The bars operator has increased its net cash position to GBP4.6mln, the broker noted, despite accelerating its expansion programme.


“We expect three openings and 19 refurbishments in 2022E, followed by five openings and 18 refurbishments in 2023E,” Peel Hunt said.


It’s a brave company that opens more city centre late night bars in this environment but it looks like a case of “go big or go home” for Revolution.

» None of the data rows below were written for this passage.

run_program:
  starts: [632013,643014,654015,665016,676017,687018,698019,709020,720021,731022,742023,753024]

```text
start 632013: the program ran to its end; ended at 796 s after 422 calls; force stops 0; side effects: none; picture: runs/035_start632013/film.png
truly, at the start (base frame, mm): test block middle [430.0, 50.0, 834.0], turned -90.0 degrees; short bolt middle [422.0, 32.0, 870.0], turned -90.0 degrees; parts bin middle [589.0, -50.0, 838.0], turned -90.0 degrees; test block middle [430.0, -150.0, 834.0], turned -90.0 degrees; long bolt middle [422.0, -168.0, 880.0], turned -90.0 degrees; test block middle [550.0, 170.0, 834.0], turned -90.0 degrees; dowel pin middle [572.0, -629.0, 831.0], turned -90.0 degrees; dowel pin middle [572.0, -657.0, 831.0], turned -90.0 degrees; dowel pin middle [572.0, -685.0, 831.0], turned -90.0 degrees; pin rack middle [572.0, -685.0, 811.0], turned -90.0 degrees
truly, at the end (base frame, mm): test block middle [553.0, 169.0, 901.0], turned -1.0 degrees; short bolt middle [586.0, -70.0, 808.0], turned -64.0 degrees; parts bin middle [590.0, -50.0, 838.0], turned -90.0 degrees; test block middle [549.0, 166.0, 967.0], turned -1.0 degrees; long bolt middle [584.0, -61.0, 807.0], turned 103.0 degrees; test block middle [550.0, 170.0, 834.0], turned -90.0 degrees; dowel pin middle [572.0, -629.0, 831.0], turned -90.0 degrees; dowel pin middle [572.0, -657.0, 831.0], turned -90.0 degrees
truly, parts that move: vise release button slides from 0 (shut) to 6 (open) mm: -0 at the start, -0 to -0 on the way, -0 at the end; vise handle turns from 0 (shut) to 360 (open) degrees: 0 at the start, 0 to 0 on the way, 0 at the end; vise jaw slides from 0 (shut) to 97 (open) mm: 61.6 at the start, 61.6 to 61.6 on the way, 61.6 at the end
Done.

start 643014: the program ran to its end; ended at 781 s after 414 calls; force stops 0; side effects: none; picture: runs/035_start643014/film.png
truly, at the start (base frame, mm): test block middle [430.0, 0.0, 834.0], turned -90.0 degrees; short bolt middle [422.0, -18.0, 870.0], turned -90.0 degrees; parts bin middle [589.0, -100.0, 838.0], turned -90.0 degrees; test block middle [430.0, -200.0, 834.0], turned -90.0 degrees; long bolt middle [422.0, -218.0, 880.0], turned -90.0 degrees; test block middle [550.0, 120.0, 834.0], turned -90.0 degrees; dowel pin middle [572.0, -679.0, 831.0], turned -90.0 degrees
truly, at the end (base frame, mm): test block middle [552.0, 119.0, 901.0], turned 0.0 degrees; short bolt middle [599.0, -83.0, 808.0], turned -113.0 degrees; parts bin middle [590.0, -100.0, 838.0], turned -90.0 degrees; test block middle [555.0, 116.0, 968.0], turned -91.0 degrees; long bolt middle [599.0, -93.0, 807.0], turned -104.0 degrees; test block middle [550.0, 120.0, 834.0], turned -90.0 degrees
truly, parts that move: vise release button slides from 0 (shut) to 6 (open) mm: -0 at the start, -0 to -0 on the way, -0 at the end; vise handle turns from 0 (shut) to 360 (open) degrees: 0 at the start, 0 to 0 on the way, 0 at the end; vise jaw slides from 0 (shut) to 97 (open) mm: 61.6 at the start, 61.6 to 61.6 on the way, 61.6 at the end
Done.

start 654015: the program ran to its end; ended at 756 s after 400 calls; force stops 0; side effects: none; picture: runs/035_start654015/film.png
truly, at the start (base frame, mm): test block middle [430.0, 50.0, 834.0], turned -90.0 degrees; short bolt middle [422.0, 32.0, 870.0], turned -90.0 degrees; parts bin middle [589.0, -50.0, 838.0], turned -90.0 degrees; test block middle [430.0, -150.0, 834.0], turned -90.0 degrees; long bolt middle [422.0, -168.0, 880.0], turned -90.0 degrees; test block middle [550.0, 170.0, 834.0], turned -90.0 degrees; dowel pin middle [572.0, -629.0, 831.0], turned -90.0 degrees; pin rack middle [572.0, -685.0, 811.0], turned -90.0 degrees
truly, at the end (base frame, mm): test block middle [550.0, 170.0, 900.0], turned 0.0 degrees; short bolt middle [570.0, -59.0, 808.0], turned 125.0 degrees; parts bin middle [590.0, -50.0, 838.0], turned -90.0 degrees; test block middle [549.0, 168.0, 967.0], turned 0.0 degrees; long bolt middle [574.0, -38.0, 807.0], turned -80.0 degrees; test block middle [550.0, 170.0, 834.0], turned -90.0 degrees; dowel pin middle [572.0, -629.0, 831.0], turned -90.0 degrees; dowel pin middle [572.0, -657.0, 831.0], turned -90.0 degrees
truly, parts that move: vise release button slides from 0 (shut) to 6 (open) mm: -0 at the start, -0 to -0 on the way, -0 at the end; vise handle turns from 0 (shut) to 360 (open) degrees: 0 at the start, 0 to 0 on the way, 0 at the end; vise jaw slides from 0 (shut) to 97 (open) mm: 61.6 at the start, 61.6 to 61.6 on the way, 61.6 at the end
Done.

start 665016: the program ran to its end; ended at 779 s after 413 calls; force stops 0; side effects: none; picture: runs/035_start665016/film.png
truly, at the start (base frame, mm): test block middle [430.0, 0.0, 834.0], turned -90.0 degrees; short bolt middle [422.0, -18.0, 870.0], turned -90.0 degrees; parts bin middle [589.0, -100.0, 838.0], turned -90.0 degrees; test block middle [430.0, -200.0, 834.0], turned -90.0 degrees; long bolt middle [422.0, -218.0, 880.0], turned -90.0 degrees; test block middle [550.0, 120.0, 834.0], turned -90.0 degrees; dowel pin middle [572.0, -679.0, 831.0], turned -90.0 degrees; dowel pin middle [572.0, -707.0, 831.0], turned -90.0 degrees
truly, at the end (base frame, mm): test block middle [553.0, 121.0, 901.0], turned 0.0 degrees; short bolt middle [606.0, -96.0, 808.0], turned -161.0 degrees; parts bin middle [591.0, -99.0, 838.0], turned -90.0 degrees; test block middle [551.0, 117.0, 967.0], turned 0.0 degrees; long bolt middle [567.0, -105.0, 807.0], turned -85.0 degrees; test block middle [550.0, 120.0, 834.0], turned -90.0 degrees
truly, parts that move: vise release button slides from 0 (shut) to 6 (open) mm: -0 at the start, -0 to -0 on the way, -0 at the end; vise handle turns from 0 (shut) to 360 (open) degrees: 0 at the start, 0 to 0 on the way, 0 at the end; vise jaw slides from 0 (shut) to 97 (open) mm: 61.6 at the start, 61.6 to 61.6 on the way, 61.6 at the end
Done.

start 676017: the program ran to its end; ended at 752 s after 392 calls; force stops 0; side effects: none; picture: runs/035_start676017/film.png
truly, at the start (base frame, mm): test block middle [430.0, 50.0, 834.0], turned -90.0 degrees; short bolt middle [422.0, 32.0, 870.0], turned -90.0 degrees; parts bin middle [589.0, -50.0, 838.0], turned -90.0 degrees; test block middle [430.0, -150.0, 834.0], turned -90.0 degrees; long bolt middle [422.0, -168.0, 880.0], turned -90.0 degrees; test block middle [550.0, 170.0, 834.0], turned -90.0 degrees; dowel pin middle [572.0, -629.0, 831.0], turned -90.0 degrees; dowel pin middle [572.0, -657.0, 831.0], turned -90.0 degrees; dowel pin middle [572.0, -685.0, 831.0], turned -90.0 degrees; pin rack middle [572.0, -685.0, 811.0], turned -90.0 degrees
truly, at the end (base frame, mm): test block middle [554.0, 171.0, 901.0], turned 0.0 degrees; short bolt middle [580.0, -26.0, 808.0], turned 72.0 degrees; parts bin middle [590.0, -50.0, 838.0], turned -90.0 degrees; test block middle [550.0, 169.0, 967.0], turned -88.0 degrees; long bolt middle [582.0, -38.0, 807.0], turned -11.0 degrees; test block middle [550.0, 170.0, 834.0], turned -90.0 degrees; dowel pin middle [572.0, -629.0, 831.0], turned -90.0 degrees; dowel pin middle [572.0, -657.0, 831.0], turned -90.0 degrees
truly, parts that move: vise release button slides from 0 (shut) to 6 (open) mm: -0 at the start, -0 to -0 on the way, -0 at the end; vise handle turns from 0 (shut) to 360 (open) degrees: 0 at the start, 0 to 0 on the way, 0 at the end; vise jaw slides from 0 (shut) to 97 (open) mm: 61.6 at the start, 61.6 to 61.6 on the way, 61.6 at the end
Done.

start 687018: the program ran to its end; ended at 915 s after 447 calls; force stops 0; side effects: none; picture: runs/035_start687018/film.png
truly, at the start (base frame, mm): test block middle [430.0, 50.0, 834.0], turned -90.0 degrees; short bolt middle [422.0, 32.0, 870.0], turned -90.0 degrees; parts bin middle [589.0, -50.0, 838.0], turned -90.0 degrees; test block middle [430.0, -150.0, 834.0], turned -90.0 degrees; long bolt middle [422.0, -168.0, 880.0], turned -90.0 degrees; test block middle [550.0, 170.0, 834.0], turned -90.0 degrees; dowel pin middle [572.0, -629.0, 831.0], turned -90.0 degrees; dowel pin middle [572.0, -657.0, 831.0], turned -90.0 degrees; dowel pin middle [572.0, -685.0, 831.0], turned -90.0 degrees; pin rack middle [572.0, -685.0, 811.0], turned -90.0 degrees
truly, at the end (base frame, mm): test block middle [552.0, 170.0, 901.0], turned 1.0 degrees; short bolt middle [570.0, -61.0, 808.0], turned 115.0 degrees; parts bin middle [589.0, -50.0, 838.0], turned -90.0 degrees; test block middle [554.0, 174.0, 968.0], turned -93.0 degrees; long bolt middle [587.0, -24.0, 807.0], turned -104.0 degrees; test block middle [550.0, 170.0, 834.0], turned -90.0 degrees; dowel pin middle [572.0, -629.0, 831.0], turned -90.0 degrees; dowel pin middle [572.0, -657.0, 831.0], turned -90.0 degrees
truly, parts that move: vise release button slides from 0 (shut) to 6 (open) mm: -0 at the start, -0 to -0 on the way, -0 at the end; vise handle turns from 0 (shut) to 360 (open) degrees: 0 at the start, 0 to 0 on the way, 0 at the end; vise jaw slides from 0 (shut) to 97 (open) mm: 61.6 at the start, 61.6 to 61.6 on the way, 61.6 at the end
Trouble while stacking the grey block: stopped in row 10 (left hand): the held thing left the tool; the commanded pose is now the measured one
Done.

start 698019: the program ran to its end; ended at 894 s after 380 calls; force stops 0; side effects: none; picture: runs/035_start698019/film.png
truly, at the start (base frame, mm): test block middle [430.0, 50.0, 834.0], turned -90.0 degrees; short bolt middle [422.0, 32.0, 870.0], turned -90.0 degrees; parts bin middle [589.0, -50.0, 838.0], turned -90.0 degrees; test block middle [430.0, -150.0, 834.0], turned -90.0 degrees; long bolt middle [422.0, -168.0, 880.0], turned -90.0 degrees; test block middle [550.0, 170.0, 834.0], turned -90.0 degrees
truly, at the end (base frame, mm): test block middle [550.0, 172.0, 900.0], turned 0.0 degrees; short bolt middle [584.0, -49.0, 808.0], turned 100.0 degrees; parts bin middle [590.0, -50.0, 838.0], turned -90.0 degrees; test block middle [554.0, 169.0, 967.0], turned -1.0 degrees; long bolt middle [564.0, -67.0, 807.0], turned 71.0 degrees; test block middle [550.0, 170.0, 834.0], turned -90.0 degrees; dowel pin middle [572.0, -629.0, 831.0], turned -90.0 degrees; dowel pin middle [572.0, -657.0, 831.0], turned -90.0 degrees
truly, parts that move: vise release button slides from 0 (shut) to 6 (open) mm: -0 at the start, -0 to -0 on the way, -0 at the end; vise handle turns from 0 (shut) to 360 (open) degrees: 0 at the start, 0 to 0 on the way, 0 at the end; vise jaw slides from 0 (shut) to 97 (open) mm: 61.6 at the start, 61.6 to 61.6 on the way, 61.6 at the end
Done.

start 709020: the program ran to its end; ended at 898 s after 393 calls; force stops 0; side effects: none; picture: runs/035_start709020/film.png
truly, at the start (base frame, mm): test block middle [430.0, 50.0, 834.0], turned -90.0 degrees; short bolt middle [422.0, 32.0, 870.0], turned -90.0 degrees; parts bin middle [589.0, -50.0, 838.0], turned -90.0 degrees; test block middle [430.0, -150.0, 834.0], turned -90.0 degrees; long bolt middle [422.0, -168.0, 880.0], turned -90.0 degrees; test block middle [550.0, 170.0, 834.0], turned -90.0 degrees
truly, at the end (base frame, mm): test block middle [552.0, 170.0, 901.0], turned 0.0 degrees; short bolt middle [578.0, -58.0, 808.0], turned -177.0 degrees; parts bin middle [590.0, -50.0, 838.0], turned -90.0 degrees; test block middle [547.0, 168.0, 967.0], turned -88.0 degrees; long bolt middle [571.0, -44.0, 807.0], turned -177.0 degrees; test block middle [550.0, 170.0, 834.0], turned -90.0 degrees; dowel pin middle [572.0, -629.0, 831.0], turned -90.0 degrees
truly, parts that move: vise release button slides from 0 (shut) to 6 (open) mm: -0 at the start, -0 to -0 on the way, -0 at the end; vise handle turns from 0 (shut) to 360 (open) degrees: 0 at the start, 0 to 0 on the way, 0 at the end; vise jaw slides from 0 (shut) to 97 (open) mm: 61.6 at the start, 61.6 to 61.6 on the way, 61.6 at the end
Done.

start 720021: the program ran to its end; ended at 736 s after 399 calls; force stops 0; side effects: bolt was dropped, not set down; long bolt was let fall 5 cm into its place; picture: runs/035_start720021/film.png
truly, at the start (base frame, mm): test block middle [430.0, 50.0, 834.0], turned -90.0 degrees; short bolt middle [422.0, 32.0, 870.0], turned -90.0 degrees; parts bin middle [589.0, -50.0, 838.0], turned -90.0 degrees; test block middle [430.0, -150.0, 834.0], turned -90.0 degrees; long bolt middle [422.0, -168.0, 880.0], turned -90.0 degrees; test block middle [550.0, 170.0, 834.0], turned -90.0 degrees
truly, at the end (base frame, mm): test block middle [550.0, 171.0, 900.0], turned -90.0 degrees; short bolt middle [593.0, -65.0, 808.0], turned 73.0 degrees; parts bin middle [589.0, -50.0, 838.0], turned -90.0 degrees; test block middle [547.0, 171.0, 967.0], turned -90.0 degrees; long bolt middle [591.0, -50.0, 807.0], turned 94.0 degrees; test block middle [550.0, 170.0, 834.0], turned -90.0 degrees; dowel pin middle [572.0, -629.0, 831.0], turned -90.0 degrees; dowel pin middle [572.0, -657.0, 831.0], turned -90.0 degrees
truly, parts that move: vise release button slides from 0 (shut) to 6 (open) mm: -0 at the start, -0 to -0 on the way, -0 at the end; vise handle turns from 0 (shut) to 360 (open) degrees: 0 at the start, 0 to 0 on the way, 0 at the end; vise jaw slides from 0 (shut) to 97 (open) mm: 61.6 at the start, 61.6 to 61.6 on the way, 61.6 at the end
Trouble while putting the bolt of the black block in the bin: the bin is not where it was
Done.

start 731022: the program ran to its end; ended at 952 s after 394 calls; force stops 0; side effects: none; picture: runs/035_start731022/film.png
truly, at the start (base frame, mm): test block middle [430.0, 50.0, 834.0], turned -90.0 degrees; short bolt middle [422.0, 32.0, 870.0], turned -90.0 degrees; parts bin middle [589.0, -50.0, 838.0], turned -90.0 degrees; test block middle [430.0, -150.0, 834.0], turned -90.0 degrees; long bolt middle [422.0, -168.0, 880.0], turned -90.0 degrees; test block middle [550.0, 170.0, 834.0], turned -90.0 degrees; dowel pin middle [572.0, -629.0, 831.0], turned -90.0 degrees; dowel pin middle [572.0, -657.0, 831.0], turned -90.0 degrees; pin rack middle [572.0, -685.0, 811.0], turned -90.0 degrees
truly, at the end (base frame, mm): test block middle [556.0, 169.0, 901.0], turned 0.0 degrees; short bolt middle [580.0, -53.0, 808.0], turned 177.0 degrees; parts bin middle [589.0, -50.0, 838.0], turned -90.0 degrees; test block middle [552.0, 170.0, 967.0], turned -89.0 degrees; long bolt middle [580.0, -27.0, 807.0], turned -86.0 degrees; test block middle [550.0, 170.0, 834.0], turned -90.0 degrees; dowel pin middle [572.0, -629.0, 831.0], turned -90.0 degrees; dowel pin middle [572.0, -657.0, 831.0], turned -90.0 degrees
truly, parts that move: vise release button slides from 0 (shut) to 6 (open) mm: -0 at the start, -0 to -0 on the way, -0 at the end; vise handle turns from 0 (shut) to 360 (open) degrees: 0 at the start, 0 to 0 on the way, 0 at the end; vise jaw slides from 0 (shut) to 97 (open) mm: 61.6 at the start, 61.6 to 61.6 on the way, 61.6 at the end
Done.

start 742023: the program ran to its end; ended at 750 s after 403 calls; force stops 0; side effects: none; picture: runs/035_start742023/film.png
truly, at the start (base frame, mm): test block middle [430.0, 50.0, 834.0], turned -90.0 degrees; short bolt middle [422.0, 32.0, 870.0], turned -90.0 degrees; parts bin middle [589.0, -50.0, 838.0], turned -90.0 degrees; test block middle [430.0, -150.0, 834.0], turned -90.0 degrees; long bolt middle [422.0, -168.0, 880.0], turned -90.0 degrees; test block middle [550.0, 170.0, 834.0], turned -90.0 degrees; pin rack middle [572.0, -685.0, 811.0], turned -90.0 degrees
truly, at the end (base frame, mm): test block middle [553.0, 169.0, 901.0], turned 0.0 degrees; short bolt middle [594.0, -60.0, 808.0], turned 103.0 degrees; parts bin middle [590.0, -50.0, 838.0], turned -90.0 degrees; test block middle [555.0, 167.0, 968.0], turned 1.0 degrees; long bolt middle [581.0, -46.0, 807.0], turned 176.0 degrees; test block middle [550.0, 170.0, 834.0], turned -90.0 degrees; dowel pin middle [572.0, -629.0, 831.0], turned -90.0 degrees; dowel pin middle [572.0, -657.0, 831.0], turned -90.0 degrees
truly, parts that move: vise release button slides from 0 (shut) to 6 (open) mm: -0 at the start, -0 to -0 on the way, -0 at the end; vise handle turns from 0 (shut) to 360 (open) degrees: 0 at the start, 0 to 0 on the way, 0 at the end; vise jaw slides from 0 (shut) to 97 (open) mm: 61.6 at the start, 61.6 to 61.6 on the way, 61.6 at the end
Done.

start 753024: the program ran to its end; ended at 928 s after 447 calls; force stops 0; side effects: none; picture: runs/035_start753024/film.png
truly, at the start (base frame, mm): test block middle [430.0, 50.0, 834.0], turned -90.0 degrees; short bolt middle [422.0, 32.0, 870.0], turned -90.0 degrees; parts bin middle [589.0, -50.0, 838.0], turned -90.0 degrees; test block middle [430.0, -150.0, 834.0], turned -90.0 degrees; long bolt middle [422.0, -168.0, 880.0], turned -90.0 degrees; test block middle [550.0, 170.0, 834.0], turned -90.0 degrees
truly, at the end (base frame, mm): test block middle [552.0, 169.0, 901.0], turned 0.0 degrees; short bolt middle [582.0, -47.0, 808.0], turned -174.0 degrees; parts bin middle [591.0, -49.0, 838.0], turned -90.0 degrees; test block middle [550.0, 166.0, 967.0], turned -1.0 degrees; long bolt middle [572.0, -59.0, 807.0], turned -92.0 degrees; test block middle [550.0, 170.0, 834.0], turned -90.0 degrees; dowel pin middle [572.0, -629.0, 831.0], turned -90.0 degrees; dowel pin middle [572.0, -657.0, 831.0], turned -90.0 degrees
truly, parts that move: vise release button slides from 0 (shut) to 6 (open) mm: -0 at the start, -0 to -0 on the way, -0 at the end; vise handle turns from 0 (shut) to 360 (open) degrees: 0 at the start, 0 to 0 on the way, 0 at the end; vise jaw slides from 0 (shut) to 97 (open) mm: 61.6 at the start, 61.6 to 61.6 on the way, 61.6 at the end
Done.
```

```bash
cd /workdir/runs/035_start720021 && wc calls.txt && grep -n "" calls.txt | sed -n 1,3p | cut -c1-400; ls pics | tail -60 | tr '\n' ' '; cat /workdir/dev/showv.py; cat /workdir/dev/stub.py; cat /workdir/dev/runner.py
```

The group recently started a third brand, Founders & Co, which is described as “an artisanal market-place experience”,to augment its Revolution and Revolucion de Cuba brands and is planning to roll out a fourth brand based on competitive socialising, whatever that is; perhaps it is a party game to come up with the most pretentious bar concept.


Rob Pitcher, a weak candidate for nominative determinism chief executive of the year, said the group is back to doing what it does best.


“As we had hoped and expected, our young guest base was ready to return to our bars and we continue to be pleased with our level of trade, reflecting the fun and memorable experiences our teams create for our guests,” Pitcher said.


Pitcher is not just talking up his trade. Monday’s Coffer CGA Business Tracker for October revealed Britain’s leading managed restaurant, pub and bar groups achieved modest sales growth in October amid mounting operational pressures but bars were a bright spot, with an increase of 13% in sales over pre-pandemic October 2019, although London remains a drag on growth.


According to the market research firm, a shortage of office workers and tourists meant sales in restaurants, pubs and bars were down by 4% on October 2019 whereas beyond the M25, they rose by 6%.


“Hopes are pinned on a strong Christmas trading period, but the sector needs and deserves sustained support in many areas well into 2022 to help fuel its recovery,” said CGA’s Karl Chessell.


As the saying goes, for Revolution, Christmas cannot come soon enough.